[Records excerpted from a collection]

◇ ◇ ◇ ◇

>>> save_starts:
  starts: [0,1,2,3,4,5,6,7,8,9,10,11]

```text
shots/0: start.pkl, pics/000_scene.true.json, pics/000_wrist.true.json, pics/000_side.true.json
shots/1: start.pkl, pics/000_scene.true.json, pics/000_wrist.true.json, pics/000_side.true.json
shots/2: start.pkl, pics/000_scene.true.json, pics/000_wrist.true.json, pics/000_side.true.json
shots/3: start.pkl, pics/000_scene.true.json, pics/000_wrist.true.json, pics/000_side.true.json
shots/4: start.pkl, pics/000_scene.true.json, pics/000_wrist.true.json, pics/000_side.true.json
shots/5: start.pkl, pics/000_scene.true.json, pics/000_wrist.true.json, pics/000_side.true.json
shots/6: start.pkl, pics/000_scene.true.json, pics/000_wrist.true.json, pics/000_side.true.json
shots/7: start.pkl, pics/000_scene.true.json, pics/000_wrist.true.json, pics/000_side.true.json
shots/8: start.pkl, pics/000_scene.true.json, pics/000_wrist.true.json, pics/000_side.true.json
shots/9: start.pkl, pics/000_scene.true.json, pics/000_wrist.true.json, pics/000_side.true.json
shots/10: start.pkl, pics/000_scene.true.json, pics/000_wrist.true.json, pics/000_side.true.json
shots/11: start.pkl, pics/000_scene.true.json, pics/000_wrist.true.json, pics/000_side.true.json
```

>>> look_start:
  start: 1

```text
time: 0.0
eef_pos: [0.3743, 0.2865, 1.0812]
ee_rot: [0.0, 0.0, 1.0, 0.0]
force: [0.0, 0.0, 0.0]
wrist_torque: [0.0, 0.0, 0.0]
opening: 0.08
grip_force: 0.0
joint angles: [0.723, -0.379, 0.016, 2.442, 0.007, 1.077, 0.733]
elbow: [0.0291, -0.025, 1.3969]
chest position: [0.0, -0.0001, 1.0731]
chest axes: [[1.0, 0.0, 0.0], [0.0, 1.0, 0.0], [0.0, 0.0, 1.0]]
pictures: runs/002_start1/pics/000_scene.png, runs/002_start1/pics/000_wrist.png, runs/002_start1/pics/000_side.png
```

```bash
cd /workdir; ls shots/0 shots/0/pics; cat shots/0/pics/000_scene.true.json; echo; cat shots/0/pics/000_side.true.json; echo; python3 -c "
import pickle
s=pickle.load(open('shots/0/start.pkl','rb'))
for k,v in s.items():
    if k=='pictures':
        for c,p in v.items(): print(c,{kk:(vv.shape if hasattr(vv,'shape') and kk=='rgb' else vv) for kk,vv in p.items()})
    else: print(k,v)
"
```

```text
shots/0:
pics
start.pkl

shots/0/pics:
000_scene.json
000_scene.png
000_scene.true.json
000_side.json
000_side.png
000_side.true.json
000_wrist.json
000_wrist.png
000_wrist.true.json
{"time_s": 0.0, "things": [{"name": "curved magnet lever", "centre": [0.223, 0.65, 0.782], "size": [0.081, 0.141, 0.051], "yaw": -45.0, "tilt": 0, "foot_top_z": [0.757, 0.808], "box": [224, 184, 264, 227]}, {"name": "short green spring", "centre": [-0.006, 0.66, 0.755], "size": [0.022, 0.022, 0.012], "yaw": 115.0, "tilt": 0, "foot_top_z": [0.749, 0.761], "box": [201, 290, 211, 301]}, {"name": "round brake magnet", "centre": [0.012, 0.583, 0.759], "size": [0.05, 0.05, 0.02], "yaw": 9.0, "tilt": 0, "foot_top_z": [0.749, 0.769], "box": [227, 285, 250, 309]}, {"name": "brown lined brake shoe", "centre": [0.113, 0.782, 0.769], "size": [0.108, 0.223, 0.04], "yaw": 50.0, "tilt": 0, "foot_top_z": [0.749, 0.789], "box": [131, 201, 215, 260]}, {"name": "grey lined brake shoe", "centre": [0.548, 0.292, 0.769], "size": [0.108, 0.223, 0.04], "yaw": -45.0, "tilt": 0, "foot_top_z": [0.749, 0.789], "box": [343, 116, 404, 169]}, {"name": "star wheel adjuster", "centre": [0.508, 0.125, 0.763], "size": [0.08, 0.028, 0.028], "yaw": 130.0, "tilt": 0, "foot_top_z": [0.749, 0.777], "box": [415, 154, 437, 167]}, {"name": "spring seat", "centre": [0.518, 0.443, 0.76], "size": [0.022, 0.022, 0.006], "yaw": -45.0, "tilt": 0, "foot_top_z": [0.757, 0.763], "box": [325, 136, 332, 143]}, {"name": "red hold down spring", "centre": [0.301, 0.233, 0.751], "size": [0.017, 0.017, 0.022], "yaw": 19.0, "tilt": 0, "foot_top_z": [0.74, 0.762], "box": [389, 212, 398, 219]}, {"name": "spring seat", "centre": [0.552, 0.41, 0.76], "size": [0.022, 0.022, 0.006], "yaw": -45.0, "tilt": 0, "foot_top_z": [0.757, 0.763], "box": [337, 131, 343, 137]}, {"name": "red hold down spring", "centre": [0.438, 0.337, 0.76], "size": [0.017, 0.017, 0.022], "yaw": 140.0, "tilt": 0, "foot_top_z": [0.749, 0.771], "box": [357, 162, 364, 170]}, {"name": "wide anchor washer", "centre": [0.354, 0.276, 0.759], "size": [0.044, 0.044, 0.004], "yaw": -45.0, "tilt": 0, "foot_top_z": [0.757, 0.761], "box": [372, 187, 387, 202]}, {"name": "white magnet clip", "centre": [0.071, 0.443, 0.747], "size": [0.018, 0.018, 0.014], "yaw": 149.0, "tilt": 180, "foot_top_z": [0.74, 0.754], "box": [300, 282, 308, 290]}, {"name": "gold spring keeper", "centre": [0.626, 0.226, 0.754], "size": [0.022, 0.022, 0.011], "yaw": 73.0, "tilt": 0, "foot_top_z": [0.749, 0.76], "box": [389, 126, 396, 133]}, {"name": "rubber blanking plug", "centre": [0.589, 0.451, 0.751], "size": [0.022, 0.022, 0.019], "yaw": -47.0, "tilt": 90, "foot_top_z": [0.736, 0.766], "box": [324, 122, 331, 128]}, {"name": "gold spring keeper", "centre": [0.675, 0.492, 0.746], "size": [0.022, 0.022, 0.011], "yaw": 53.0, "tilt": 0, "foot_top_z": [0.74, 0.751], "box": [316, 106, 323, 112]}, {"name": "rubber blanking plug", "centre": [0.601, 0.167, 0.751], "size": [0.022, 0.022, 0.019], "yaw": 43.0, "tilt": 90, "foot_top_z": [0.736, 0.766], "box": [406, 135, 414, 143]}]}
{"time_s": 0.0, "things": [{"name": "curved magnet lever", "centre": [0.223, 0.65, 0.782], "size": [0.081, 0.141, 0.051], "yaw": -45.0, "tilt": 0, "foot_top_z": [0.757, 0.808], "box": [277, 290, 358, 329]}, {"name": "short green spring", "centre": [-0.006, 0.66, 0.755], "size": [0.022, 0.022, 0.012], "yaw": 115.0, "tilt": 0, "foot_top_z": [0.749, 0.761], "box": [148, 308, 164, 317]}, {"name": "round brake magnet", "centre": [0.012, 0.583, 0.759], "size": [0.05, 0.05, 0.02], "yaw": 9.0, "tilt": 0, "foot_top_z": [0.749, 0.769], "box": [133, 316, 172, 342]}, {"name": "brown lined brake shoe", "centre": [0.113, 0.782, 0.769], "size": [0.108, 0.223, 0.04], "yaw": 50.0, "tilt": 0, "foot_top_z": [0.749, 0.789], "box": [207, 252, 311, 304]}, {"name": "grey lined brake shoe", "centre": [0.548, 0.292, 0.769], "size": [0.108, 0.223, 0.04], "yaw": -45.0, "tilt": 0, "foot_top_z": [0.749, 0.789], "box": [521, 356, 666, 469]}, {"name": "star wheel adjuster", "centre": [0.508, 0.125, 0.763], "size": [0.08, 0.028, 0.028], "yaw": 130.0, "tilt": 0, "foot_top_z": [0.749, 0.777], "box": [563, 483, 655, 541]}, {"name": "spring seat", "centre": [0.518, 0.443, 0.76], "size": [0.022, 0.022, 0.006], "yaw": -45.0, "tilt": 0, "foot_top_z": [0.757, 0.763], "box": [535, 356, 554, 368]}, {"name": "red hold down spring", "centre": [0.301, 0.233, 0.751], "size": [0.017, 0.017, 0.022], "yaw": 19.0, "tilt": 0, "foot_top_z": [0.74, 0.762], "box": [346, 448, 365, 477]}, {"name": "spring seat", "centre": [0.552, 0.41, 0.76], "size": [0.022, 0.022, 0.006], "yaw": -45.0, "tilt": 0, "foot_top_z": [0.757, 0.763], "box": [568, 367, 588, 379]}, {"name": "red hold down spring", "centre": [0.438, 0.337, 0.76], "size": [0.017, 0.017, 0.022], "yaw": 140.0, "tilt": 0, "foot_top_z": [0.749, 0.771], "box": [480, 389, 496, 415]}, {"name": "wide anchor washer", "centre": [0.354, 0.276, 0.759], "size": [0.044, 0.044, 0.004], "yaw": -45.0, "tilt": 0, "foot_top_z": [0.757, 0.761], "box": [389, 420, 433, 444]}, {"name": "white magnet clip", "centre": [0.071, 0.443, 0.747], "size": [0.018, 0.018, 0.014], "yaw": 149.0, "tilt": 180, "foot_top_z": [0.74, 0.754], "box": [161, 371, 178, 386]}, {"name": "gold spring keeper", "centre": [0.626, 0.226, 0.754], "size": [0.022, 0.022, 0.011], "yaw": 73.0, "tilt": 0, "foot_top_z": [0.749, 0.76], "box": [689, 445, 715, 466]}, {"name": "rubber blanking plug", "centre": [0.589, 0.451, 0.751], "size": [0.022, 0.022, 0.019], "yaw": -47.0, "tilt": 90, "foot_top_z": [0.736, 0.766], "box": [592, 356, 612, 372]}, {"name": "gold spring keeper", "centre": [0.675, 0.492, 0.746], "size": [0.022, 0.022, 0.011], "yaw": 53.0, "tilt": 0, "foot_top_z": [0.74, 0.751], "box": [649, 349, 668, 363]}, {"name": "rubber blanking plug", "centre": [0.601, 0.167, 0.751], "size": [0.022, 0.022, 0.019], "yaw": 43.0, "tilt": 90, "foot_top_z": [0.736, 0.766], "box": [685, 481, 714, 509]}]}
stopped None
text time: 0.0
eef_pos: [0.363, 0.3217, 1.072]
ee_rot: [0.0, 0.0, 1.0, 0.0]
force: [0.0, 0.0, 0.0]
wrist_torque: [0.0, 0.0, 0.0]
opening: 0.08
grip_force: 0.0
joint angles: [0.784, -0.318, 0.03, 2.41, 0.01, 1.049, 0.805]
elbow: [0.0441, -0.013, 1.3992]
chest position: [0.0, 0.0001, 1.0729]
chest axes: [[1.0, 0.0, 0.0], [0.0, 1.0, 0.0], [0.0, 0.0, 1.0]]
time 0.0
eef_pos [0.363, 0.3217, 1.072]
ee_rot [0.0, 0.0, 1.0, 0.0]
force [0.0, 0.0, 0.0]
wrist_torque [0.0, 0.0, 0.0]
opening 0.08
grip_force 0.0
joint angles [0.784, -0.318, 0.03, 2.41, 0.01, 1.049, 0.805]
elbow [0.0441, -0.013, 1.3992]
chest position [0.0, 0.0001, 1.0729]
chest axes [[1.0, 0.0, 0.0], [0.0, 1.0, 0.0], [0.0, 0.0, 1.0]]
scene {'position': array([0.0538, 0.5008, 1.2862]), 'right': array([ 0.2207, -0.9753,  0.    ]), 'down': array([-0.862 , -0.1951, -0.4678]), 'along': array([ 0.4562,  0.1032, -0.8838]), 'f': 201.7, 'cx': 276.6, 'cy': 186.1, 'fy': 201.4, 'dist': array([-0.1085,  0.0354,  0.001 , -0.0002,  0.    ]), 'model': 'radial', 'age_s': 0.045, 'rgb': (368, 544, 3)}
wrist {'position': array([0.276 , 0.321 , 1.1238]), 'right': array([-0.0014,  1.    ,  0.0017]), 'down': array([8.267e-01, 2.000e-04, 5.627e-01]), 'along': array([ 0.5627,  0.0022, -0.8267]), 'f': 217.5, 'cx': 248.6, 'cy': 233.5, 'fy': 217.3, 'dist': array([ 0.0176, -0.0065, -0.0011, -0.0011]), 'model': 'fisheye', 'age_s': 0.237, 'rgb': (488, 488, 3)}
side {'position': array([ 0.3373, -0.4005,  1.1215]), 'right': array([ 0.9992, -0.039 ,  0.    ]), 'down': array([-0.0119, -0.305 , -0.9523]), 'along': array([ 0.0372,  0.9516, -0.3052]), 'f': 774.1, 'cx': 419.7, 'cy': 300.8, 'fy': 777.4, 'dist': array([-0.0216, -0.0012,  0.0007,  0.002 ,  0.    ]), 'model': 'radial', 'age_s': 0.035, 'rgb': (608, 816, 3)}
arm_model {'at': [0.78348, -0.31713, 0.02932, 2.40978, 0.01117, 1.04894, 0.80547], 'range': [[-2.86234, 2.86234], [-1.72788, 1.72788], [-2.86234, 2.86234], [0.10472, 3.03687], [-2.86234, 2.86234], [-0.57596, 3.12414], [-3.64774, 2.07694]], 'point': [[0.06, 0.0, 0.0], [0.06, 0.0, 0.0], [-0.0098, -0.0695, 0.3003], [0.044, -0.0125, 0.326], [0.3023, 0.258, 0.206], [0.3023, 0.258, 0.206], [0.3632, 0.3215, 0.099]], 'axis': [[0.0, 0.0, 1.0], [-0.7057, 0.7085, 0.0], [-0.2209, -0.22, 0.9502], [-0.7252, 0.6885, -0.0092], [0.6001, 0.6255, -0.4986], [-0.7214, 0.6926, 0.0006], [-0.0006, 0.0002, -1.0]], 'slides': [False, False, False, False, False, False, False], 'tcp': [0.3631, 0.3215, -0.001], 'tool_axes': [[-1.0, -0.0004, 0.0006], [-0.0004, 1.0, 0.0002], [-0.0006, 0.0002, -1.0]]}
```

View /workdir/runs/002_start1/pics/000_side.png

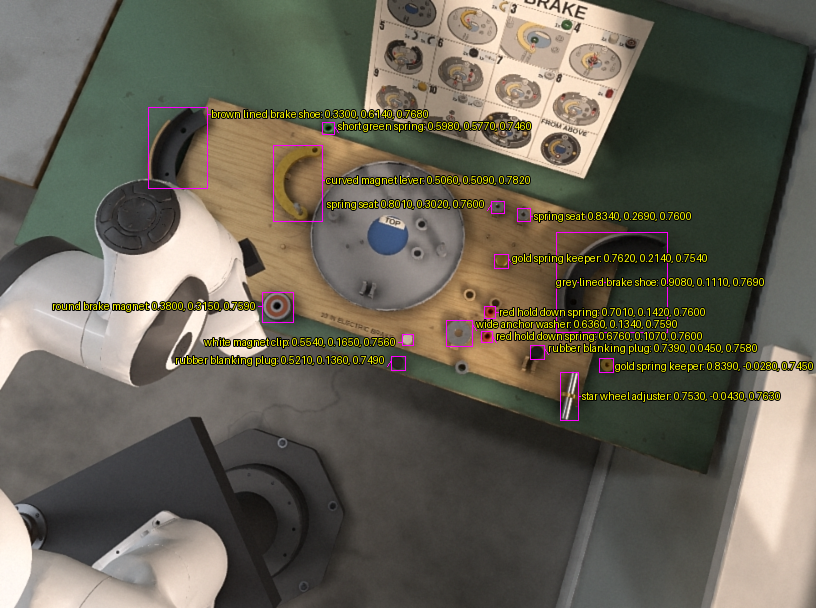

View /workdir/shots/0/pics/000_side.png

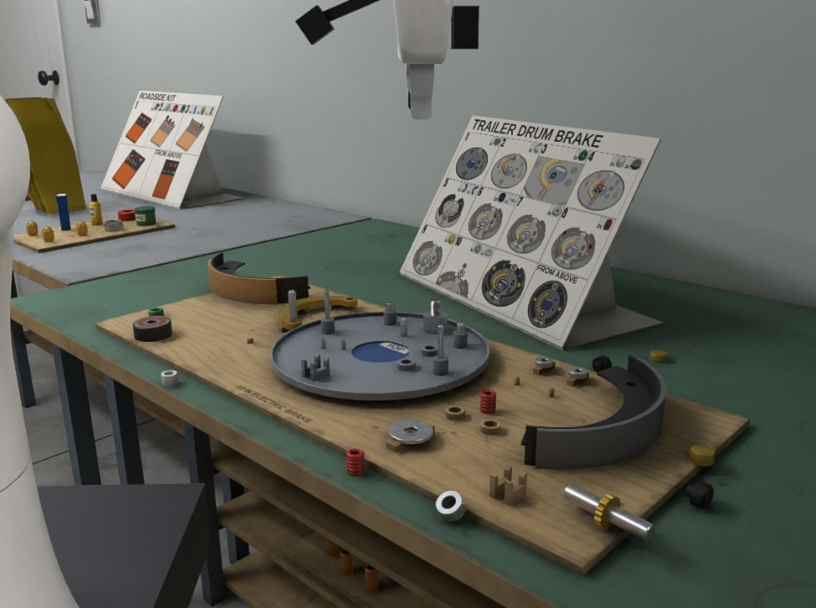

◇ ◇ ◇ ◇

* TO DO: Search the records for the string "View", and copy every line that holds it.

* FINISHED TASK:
View /workdir/runs/002_start1/pics/000_side.png
View /workdir/shots/0/pics/000_side.png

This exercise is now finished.